Entre nacho y nacho veíamos a Hazard, Ribery y compañía hacer diabluras y a sus seguidores vivir con intensidad el partido. Nosotros, al ser bastante imparciales en este caso, lo vivíamos con mucha más tranquilidad. Pero me llamó mucho la atención un hombre de unos 60 años que teníamos al lado. Intuí que era alemán dado que llevaba la camiseta del Bayern con «Lahm 21» detrás. El hombre estaba muy tranquilo, apenas se inmutaba. Me sorprendió que estuviese solo.

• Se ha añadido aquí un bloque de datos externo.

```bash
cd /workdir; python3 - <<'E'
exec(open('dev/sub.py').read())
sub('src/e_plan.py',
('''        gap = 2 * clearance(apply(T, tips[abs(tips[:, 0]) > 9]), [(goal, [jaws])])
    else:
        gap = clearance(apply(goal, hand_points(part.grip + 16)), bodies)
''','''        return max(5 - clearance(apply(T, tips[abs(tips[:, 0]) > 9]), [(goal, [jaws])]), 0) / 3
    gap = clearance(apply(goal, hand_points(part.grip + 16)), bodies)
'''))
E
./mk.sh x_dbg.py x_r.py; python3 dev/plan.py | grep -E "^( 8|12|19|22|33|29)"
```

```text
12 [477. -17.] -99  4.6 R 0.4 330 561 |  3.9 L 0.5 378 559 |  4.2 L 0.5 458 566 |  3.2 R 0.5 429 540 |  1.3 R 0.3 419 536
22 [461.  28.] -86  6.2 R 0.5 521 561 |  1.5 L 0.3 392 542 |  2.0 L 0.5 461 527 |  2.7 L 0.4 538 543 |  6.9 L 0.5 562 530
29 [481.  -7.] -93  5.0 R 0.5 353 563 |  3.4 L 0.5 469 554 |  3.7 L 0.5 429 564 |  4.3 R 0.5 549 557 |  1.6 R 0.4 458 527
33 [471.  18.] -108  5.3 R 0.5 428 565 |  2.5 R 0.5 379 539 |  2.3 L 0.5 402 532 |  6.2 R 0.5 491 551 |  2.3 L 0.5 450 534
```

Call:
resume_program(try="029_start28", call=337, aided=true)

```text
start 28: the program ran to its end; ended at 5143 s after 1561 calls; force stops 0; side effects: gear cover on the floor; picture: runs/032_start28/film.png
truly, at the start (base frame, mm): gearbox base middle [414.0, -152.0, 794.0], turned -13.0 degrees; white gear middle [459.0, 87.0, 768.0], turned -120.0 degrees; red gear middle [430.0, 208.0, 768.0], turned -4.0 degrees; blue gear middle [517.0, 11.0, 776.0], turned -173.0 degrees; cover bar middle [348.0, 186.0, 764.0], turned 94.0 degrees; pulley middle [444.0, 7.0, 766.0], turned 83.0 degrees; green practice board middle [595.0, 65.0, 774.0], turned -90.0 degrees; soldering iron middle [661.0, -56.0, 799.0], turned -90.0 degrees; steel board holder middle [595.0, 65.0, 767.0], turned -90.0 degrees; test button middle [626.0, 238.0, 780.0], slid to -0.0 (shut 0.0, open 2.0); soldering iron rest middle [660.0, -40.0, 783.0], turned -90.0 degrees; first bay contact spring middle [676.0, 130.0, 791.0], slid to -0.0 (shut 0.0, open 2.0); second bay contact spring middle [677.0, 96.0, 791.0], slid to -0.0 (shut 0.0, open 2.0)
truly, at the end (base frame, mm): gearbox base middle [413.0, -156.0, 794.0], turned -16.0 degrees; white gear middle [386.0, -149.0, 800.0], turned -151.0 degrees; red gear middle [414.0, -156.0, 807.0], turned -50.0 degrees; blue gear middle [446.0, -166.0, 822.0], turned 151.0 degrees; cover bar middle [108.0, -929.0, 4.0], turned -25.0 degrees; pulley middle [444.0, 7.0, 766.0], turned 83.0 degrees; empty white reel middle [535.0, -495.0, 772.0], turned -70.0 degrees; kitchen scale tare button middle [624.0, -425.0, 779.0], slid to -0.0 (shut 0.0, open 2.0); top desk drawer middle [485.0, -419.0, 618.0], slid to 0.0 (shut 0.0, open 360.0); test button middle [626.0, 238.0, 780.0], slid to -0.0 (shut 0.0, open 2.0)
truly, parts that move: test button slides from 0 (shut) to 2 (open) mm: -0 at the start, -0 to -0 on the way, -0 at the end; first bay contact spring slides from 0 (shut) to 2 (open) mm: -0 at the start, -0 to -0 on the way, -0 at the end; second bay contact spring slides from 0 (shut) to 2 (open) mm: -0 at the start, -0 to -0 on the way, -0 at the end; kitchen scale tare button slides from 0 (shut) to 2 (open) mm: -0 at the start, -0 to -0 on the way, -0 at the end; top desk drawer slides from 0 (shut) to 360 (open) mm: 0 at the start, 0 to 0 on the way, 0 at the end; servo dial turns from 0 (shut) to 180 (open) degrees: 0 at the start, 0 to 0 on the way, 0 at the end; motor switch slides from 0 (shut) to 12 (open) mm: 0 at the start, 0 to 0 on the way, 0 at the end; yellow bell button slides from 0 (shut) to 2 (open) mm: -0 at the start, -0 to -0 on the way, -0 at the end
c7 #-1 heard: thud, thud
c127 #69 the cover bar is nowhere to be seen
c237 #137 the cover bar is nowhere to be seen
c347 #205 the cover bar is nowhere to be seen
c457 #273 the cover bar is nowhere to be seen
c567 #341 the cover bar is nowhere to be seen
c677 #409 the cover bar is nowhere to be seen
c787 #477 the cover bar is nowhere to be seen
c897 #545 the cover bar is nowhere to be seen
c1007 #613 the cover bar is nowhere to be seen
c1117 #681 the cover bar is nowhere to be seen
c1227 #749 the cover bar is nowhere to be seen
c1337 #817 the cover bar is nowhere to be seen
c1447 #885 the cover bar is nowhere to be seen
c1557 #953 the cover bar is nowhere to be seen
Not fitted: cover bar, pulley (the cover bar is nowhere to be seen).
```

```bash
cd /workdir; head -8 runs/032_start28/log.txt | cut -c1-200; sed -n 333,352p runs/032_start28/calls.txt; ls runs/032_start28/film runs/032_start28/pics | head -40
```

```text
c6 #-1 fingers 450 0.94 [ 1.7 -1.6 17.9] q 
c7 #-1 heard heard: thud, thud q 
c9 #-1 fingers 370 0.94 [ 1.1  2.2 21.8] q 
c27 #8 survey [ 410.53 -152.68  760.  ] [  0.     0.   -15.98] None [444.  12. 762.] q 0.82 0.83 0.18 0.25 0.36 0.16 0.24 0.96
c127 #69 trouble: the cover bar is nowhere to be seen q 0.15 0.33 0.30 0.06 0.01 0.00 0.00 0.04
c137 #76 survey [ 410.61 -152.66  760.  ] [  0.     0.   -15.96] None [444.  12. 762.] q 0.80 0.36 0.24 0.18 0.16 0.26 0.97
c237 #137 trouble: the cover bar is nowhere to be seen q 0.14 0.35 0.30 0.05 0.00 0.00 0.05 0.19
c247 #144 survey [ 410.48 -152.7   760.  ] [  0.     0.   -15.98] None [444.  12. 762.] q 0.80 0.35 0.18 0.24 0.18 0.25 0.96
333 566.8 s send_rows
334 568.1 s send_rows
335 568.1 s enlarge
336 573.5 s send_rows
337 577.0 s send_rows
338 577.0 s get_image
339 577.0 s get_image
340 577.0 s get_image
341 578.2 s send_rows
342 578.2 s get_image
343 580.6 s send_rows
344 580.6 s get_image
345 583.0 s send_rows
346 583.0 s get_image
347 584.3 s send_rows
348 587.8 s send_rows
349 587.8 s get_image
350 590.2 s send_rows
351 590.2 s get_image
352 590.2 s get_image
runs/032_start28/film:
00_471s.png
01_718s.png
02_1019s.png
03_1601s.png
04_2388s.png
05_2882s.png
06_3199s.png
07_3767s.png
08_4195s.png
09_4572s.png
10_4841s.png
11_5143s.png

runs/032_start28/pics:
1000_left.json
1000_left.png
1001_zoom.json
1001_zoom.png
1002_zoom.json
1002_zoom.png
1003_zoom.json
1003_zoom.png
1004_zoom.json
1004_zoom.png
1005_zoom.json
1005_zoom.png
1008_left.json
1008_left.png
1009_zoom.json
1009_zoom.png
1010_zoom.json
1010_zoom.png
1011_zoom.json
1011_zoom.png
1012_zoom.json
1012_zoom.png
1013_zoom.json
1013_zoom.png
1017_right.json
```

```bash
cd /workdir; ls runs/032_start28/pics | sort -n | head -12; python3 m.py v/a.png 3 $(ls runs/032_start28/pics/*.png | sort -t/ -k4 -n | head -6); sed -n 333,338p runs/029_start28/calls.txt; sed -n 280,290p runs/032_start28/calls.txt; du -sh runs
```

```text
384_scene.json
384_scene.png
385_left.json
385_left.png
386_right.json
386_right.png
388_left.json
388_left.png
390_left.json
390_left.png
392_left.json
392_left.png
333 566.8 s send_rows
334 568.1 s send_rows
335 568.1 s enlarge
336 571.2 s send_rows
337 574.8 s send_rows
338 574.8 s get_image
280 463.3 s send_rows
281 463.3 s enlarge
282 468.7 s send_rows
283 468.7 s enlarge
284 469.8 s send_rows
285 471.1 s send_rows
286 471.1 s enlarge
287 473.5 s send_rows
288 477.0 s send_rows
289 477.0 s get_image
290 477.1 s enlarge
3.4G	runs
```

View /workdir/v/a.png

El partido seguía y vimos con Ribery empataba el partido al empezar la segunda. Ahí estaba Pep, nuestro Pep, celebrando con rabia ese empate. En realidad nos tiraba bastante el Bayern por el hecho de preferir que Guardiola le ganase el título a Mou, además de Thiago (que por desgracia Praga se quedaría sin ver su magia al estar lesionado) y Javi Martínez, pero también le teníamos cariño al Chelsea por Torres, Mata y Azpilicueta. Con el 1-1 si que saltó el hombre de mi lado y lo celebró sonriendo y agitando los puños, aunque sin abrir prácticamente la boca.
El partido va a la prórroga y llamamos a mi madre para que no se asuste si tardamos más. El Chelsea juega con uno menos tras la expulsión de Ramires en el 85, pero Hazard adelanta a los suyos a los tres minutos y los seguidores ingleses se vuelven locos. Eran menos que los alemanes, al menos en ese restaurante, pero ruidosos lo eran un rato. Viendo la emoción y tensión con la que vivían el partido todos aquellos seguidores yo me empezaba a poner nervioso también. El partido llegaba a su fin cuando una estrella iluminó Praga para sonreír a los alemanes. Y ahí apareció uno de los nuestros, el pulpo navarro, Javi Martínez. Era el tiempo añadido de la prórroga, minuto 121, y el Chelsea ya se veía campeón. Pero llegó Javi para quitarle el caramelo de la boca a los blues cuando ya lo estaban más que saboreando.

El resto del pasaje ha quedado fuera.